A Comissão de Trabalho, de Administração e Serviço Público aprovou no último dia 14 o Projeto de Lei 5845/05 , apresentado pelo Supremo Tribunal Federal (STF), que reestrutura as carreiras dos servidores do Poder Judiciário. A proposta também cria gratificações para reduzir distorções salariais entre os funcionários do Judiciário e os do Executivo e Legislativo.

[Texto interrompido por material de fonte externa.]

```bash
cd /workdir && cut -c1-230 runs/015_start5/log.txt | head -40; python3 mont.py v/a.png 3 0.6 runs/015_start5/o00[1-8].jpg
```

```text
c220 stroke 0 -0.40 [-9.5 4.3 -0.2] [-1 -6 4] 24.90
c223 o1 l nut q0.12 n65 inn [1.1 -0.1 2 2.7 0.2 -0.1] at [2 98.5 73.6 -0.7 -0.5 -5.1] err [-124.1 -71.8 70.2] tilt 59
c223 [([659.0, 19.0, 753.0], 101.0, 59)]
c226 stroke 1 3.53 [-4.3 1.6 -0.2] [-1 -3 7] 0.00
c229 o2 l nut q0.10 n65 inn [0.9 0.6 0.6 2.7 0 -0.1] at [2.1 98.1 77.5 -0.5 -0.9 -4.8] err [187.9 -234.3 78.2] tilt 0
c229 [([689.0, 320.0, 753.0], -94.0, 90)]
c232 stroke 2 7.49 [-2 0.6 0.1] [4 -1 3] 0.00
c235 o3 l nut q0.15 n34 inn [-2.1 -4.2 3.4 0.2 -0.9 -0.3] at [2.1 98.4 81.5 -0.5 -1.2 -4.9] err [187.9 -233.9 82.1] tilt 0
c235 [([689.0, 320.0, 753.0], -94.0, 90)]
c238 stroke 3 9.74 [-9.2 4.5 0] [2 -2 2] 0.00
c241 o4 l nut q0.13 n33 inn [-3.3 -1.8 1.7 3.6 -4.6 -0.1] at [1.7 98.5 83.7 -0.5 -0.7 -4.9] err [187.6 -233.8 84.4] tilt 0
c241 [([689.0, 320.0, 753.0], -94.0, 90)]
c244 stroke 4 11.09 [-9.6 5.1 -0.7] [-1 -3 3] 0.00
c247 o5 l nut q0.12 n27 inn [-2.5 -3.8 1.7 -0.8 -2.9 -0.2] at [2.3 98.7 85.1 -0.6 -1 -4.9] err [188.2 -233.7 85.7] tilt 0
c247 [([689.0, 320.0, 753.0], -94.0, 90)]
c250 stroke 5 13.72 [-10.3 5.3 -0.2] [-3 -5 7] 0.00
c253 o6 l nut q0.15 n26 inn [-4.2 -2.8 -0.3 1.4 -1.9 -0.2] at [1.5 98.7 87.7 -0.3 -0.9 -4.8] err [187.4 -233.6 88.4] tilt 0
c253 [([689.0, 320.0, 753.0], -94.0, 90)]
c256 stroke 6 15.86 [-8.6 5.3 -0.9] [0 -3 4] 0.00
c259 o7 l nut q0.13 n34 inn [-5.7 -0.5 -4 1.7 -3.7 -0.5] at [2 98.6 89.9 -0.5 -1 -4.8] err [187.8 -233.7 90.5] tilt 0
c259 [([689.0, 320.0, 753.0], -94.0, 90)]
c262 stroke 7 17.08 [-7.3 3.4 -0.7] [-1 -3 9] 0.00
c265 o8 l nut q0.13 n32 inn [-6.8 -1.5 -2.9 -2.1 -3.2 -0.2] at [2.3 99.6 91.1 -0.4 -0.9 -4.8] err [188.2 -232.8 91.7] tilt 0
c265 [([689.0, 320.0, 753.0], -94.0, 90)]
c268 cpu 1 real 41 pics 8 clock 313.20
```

O relator na comissão, deputado Henrique Eduardo Alves (PMDB-RN), recomendou a aprovação. "A proposta reflete a preocupação do Estado com a melhoria da qualidade dos serviços prestados pelo Judiciário à sociedade", destacou.
Gratificações
De acordo com o projeto, o salário dos cargos do Judiciário será composto pelo vencimento básico e pela gratificação de atividade judiciária (GAJ). Para corrigir as distorções, o projeto determina a criação de três outros tipos de gratificação.
Uma delas é o adicional de qualificação (AQ), que poderá ser requisitado por qualquer servidor de carreira, após a conclusão de treinamentos e cursos em áreas de interesse do Poder Judiciário. O acréscimo sobre o vencimento básico pode chegar a 12,5%.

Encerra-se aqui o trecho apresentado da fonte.